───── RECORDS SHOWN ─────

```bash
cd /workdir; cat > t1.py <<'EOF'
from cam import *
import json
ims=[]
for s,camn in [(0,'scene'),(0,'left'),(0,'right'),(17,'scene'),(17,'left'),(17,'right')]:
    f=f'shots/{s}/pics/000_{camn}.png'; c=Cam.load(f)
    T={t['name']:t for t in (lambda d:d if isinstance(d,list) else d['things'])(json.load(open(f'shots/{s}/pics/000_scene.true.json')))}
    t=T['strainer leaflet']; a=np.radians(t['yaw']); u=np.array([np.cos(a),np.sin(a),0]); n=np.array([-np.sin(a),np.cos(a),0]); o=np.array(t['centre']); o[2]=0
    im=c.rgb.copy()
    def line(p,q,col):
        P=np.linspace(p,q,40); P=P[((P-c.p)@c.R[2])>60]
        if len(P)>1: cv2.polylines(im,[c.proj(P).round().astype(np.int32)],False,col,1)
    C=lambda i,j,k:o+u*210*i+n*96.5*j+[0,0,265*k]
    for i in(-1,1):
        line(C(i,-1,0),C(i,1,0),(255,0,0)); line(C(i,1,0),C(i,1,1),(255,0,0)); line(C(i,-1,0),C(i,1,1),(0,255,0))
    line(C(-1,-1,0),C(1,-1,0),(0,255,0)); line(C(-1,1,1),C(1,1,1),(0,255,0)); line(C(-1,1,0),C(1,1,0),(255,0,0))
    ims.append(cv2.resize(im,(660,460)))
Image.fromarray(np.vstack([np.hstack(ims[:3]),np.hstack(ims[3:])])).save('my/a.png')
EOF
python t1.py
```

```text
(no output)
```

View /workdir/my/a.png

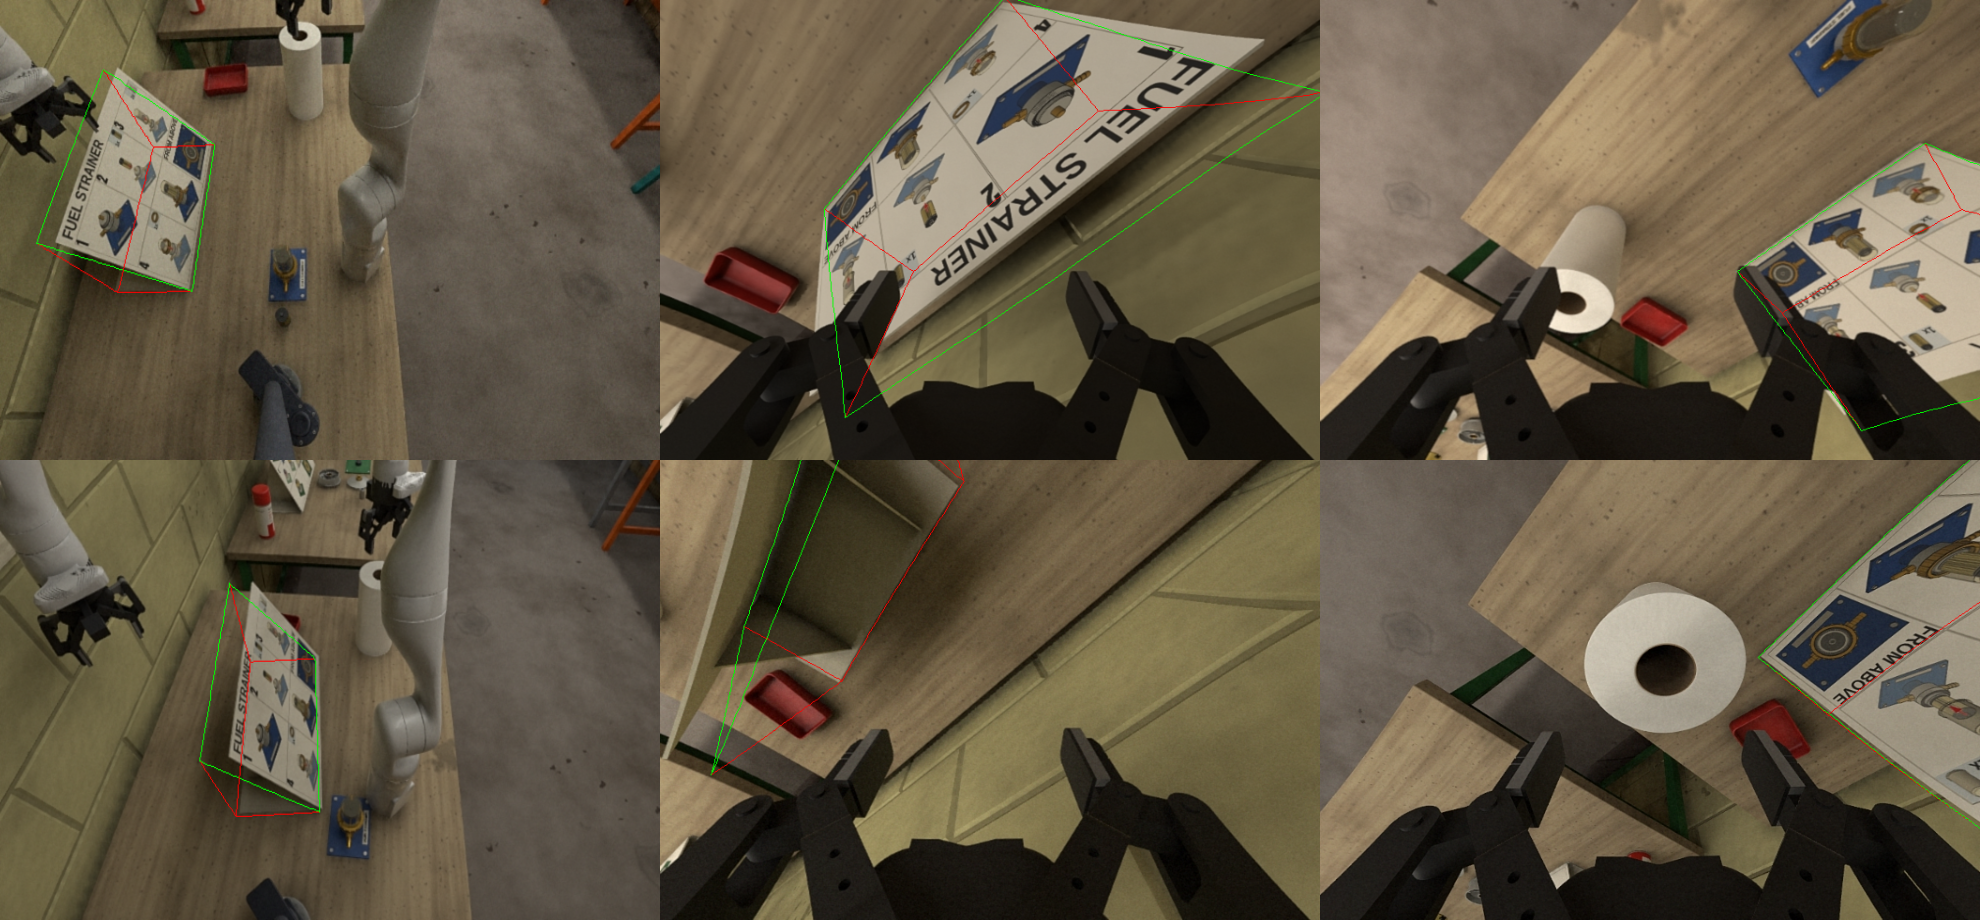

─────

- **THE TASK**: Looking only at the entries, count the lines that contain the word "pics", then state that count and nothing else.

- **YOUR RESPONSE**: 2